Andrew March (right) is CEO of CoffeeTable, a company that allows people to shop catalogs digitally. With him are employees Brandon Clauser (left) and Ryan Utnehmer.

photo by tom gascoyne

“We pay our utility costs,” Porter said. “They are not expecting us to reach excess rent until year three of the lease and we currently are not collecting enough rent to meet our operating costs.”

Porter said the city welcomed the business and saw it as having a potentially positive impact on the local economy.

“That is kind of why we made this arrangement with them,” she said. “We thought we’d have at least five companies in here by December 2014. We actually have 11. We have doubled our goal in half the time.”

One of the businesses occupying space in ChicoStart is a company called CoffeeTable, which is a digital catalog shopping app for the iPad and iPhone. The business was launched in 2011 by Chris Friedland, co-founder of Build.com. Andrew March took over as CEO in May 2013.

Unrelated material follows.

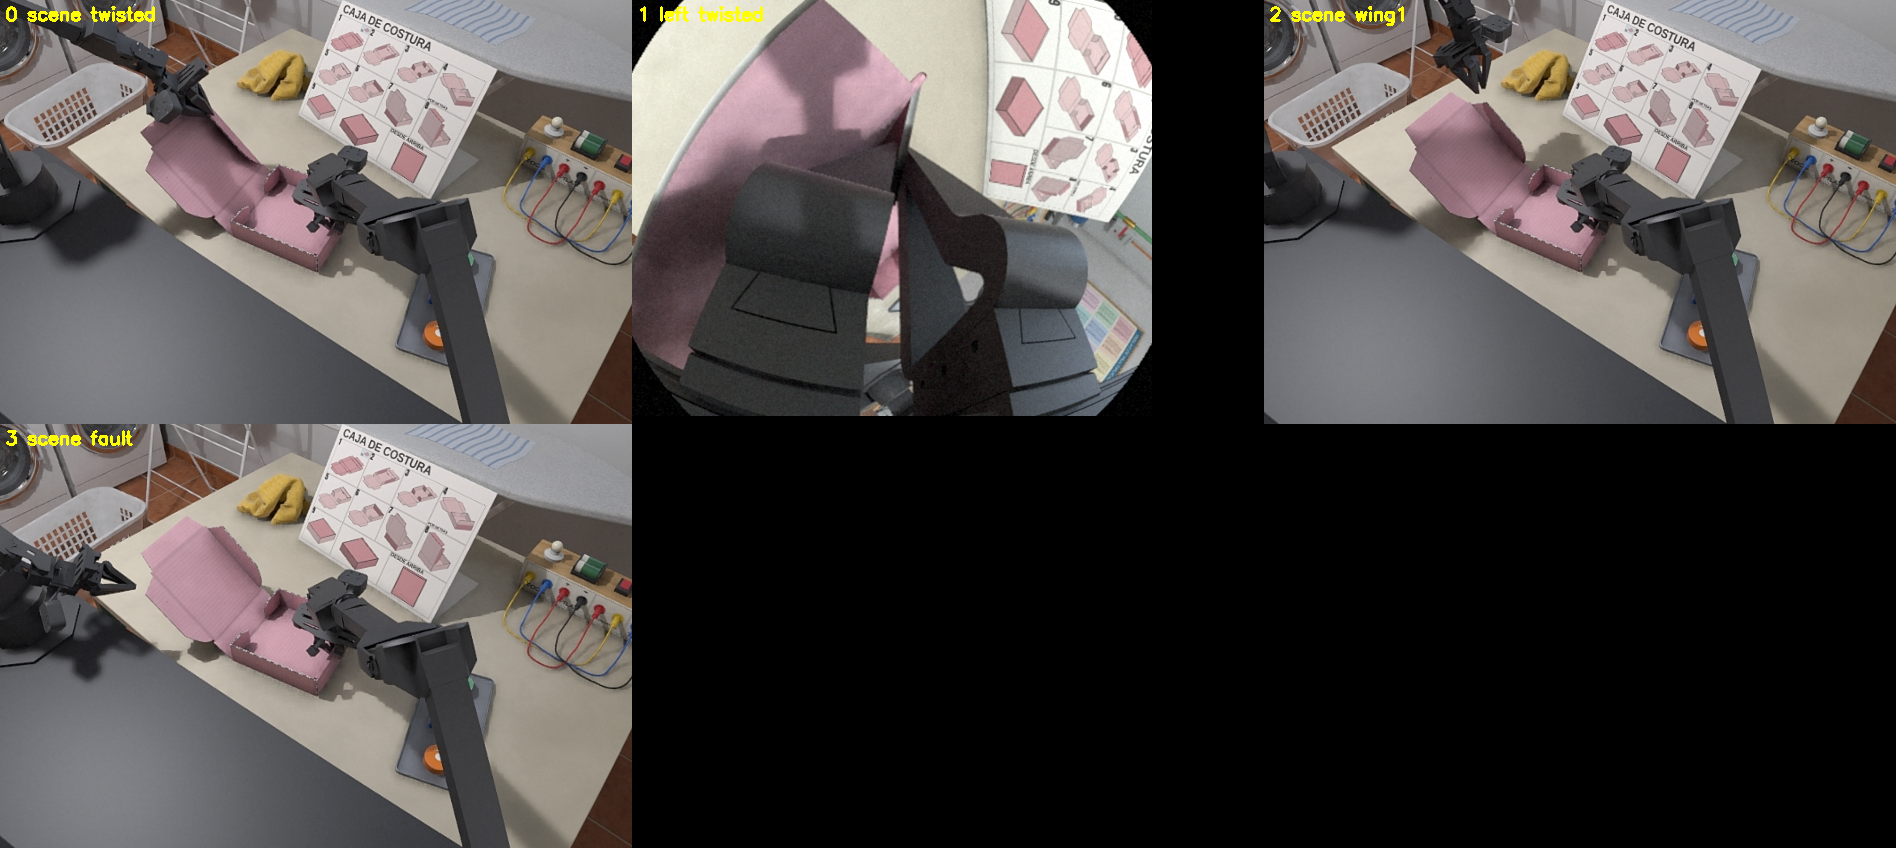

“We hooked up with ChicoStart last October,” March said. “We were one of the first tenants. It is much more developed now than it was when we first got in. What attracted us to this space specifically was the ability to contribute to a better entrepreneur ecosystem in Chico and the North State.”

March said there is a lot networking and collaboration that goes on among the different ChicoStart businesses.

“We are one of a handful of companies in here and one of the things I think is interesting and beneficial is the opportunity to talk with all these other people,” he said. “The collective mind-share we have here is way better than what we would have by ourselves.”

CoffeeTable has three employees in Chico, including March, plus one stationed in San Diego and other staff members who are overseas.

“The goal for us is to come in and establish our operations,” he said. “Obviously, a success story would be to grow to the extent where this place couldn’t handle how many people we would need.”

For now, he said, the office suits the company well.

Other businesses currently renting space at ChicoStart include Student Stock, a social network designed to help students become professional photographers, and Housing Tools, which in its own words, “helps government and nonprofit agencies more effectively assist low-income populations.”

Porter said ChicoStart is a work in progress and that the plan is for the tenants to succeed and expand to the point where they will move to their own office space, making room for new startups.

“There’s no formal process or procedure in place,” she said. At least not yet. “As an incubator, we provide some mentorship then benchmark them along the way with some expectation that they are going make some progress and move on.”